The following are not efficient intervening cause:


1. The weak or diseased physical condition of the victim, as when one is suffering from
tuberculosis or heart disease. (People v. Illustre).
2. The nervousness or temperament of the victim, as when a person dies in consequence
of an internal hemorrhage brought on by moving about against the doctor‘s orders,
because of his nervous condition due to the wound inflicted on the accused. (People v.
Almonte).
3. Causes which are inherent in the victim, such:
a. the victim not knowing to swim and
b. the victim being addicted to tuba drinking.
4. Neglect of the victim or third person, such as the refusal by the injured party of medical
attendance or surgical operation, or the failure of the doctor to give anti-tetanus
injection to the injured person. (U.S. v. Marasigan).
5. Erroneous or unskillful medical or surgical treatment, as when the assault took place in
anu outlaying barrio where proper modern surgical service was not available. (People v.
Moldes).

11. Requisites of the mistake of fact. Achong case. There must be no negligence on the part of the
person invoking the mistake of fact. It’s a justifying.

It is a reasonable misapprehension of fact on the part of the person causing injury to another.
Such person is NOT criminally liable as he acted without criminal intent.

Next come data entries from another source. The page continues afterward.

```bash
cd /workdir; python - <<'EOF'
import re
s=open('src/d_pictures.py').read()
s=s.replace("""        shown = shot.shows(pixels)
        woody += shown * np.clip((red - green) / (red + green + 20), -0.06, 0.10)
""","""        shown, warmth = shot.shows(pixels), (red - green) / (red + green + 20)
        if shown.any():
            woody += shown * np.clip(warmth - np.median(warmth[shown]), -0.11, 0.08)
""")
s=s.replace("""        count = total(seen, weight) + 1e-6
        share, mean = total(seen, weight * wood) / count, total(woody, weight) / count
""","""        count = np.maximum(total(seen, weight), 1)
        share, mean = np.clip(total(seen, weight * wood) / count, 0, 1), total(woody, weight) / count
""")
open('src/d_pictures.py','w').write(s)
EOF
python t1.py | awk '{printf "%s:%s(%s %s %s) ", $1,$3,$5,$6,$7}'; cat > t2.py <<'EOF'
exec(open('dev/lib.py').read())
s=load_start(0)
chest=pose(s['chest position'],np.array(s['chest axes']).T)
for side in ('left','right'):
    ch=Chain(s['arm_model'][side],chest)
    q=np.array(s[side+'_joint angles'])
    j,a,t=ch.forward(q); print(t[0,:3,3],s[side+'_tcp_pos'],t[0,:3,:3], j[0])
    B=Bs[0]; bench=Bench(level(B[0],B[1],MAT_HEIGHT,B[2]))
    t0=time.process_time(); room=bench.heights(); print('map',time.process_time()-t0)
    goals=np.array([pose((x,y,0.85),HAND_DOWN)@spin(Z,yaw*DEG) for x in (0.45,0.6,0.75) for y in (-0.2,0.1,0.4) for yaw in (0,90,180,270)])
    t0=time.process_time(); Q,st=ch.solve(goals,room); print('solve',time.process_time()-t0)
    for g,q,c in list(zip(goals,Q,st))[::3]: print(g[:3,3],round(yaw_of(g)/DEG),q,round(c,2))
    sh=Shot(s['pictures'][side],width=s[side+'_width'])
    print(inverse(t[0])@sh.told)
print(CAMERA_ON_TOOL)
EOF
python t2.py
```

Under this principle, what is involved is the lack of intent on the part of the accused. Therefore,
the defense of mistake of fact is an untenable defense in culpable felonies, where there is no
intent to consider.

An honest mistake of fact destroys the presumption of criminal intent which arises upon the
commission of a felonious act.

Requisites:
1. That the act done would have been lawful had the facts been as the accused believed
them to be;
2. That the intention of the accused in performing the act should be lawful;
3. That the mistake must be without fault or carelessness on the part of the accused.
When the accused is negligent, mistake of fact is not a defense.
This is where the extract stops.